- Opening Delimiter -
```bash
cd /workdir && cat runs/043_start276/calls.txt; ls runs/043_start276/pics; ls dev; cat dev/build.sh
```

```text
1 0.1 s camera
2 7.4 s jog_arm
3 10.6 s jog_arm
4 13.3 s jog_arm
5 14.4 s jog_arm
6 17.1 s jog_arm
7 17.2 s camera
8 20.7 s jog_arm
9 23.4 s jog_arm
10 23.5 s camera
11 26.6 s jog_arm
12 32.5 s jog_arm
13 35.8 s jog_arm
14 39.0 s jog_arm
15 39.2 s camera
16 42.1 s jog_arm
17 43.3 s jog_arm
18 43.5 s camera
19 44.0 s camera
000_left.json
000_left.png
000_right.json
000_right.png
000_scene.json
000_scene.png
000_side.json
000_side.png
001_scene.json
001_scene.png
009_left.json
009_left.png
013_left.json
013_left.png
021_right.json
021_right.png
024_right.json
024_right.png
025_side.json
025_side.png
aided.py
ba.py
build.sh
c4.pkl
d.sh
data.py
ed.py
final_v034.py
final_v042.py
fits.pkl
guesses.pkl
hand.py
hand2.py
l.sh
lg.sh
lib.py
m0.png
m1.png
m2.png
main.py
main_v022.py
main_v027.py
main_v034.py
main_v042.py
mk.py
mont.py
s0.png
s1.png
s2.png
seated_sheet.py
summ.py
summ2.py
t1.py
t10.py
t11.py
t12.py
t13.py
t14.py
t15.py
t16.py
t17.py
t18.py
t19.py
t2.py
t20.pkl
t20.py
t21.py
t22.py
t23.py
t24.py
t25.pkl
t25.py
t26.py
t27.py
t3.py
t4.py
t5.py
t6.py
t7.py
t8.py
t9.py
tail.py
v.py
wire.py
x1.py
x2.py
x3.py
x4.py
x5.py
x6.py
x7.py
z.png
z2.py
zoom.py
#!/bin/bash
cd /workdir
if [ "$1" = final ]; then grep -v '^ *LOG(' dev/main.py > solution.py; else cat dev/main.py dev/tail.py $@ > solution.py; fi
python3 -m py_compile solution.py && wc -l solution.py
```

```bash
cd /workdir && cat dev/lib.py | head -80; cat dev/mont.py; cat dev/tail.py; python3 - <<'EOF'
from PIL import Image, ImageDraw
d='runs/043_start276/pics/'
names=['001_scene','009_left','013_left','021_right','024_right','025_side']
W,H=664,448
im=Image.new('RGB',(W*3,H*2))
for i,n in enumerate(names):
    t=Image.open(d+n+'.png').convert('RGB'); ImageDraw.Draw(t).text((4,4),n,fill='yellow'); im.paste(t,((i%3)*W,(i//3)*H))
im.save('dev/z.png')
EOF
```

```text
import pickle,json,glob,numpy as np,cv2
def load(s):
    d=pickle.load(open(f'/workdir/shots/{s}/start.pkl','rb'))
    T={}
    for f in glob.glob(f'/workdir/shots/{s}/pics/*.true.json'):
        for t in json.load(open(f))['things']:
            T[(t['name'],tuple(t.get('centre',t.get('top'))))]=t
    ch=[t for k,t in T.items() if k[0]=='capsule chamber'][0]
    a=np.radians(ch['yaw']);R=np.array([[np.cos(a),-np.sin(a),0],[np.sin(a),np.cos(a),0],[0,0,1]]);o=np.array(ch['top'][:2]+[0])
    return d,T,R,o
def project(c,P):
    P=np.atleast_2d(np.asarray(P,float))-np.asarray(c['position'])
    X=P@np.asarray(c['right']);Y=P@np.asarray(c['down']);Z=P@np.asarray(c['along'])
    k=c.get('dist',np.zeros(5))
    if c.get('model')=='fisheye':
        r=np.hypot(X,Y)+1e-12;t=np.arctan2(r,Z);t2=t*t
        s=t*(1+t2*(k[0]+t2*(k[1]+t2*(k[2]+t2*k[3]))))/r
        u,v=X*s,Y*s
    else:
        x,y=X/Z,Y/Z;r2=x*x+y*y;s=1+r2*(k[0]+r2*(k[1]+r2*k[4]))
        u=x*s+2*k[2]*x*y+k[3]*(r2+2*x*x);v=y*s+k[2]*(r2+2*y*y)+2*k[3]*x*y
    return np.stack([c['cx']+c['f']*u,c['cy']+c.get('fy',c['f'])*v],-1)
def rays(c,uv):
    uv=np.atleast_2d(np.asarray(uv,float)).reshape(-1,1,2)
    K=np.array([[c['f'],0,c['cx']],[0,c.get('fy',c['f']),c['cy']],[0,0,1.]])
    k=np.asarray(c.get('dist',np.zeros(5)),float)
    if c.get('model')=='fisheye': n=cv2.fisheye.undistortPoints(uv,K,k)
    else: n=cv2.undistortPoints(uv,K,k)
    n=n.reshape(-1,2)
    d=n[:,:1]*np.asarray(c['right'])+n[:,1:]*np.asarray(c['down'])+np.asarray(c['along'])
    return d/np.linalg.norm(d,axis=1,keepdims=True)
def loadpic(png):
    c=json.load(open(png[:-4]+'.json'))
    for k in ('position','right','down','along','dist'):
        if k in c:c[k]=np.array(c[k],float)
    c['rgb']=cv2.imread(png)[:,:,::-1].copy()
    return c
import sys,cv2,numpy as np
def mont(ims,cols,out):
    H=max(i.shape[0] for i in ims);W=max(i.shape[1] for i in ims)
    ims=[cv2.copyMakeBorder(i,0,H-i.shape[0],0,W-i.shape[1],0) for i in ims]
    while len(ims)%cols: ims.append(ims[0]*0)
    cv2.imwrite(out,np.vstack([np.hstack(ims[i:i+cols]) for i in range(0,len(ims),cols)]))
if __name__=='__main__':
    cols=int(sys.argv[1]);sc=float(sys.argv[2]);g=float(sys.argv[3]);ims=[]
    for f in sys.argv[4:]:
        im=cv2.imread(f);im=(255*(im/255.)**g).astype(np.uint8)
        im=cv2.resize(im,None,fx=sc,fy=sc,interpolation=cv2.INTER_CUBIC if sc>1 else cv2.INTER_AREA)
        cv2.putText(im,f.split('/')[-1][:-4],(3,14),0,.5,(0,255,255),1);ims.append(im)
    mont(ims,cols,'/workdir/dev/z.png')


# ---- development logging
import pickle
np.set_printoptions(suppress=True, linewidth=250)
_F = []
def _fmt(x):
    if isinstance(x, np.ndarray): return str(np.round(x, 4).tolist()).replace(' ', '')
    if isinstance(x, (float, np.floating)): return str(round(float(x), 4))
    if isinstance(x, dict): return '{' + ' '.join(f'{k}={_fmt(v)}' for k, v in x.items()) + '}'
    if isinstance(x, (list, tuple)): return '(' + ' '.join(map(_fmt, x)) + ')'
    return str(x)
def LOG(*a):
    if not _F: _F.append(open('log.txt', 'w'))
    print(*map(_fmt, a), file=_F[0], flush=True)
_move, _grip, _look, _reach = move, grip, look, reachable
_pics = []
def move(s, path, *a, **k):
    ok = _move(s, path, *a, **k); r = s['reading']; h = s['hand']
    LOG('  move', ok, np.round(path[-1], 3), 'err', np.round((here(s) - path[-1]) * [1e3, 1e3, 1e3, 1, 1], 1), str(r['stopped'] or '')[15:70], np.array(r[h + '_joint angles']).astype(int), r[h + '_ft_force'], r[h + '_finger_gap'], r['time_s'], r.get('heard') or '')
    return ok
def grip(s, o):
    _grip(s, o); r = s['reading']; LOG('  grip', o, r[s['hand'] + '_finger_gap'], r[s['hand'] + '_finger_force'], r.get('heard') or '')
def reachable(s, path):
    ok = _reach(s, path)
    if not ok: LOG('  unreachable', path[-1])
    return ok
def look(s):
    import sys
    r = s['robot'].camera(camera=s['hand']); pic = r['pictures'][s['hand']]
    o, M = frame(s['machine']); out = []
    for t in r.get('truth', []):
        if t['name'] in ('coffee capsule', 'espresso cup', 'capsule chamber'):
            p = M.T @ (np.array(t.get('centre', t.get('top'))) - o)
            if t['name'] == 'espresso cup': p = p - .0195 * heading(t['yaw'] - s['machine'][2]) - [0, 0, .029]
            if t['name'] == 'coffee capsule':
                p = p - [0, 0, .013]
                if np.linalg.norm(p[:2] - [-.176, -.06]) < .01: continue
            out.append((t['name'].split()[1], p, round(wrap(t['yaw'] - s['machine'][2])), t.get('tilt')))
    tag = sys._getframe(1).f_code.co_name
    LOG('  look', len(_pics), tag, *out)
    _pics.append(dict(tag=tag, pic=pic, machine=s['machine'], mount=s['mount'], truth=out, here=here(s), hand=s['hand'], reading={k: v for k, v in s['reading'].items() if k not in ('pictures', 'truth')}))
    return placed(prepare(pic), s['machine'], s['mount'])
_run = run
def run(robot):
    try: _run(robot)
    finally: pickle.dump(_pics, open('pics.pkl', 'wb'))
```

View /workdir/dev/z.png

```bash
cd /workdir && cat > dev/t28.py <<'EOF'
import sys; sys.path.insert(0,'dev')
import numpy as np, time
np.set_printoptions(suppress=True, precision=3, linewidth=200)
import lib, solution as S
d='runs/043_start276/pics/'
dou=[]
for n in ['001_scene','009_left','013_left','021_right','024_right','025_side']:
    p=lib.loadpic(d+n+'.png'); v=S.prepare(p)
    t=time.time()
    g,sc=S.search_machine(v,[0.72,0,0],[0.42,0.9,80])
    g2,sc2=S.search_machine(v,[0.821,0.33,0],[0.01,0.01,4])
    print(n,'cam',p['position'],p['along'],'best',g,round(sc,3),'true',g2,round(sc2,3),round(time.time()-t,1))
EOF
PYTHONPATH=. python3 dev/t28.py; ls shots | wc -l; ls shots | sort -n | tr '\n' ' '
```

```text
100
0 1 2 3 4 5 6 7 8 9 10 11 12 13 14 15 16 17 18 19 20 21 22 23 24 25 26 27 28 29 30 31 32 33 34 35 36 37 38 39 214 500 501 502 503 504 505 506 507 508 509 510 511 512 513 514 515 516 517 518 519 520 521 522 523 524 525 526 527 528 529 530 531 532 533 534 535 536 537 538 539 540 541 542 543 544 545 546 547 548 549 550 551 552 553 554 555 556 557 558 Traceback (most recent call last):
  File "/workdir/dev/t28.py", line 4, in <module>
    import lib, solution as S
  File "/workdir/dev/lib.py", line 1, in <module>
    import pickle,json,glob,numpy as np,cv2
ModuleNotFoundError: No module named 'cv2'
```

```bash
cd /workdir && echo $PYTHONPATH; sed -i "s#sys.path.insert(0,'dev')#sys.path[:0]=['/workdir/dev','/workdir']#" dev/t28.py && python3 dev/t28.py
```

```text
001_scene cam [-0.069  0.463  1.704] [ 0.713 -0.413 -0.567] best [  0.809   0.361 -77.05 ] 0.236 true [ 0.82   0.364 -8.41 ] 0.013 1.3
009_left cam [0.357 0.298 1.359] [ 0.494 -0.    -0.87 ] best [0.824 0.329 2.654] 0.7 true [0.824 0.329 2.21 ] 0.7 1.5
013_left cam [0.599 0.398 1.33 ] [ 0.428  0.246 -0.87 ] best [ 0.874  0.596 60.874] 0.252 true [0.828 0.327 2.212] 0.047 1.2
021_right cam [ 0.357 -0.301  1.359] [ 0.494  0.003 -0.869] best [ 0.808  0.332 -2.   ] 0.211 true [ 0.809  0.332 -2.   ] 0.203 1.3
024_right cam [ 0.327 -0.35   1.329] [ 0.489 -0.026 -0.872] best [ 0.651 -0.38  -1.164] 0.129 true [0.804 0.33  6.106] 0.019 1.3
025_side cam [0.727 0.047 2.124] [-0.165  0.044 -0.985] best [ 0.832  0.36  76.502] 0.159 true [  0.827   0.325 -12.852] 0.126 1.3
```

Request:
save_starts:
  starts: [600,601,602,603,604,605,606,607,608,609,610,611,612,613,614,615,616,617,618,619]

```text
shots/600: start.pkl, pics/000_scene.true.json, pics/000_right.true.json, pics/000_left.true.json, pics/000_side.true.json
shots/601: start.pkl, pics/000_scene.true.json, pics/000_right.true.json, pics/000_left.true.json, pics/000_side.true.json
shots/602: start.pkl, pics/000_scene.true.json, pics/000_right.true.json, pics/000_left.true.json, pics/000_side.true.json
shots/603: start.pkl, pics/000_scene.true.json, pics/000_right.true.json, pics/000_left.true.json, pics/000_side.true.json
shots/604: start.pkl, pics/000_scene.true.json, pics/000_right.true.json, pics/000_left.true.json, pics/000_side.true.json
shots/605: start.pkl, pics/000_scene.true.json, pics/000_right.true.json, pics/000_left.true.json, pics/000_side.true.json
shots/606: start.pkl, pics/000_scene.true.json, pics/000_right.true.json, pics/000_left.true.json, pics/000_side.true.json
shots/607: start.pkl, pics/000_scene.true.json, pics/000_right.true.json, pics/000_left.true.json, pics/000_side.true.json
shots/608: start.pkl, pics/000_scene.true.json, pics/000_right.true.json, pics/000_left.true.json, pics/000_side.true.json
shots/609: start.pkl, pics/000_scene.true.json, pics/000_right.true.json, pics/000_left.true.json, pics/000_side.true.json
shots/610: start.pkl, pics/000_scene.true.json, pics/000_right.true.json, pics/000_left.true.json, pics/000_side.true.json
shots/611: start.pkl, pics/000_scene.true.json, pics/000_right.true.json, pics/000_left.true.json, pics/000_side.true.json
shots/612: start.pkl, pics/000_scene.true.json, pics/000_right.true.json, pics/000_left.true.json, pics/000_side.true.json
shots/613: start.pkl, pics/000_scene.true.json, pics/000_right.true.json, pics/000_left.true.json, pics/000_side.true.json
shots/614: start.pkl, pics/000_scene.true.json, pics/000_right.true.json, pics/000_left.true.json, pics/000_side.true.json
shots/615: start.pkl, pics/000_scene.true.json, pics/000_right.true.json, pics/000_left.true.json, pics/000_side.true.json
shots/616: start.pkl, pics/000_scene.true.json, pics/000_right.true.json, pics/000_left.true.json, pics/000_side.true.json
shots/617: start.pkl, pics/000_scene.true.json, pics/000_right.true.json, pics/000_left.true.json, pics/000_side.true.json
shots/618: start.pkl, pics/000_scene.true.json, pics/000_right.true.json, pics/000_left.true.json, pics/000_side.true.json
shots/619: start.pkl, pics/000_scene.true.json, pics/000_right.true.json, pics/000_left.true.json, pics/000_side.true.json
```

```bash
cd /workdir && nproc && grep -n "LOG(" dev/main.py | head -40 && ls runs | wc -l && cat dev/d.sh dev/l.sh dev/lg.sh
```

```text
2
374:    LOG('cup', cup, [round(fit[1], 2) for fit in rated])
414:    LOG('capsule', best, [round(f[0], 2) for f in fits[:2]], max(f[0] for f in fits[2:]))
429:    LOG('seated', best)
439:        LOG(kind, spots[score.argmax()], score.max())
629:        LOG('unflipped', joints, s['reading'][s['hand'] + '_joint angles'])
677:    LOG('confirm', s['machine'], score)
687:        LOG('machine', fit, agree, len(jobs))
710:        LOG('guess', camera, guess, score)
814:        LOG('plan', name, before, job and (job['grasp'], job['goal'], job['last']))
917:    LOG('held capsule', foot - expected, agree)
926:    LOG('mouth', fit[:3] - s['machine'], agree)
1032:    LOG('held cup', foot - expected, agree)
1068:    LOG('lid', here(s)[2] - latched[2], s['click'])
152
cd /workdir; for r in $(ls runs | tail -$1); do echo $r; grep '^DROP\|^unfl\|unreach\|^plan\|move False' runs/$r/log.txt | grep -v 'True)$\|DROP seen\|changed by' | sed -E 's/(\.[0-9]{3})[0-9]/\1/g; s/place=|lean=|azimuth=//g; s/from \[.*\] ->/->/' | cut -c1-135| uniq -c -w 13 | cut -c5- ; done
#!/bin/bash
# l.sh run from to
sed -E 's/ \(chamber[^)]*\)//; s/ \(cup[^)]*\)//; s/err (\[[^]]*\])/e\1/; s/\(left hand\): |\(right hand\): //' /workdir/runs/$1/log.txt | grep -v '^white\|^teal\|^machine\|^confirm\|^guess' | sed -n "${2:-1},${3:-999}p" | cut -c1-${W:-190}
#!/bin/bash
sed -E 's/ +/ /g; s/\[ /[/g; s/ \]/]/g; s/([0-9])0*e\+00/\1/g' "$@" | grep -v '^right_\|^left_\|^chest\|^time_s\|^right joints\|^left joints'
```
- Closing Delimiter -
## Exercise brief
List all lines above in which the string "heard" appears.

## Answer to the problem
    LOG('  move', ok, np.round(path[-1], 3), 'err', np.round((here(s) - path[-1]) * [1e3, 1e3, 1e3, 1, 1], 1), str(r['stopped'] or '')[15:70], np.array(r[h + '_joint angles']).astype(int), r[h + '_ft_force'], r[h + '_finger_gap'], r['time_s'], r.get('heard') or '')
    _grip(s, o); r = s['reading']; LOG('  grip', o, r[s['hand'] + '_finger_gap'], r[s['hand'] + '_finger_force'], r.get('heard') or '')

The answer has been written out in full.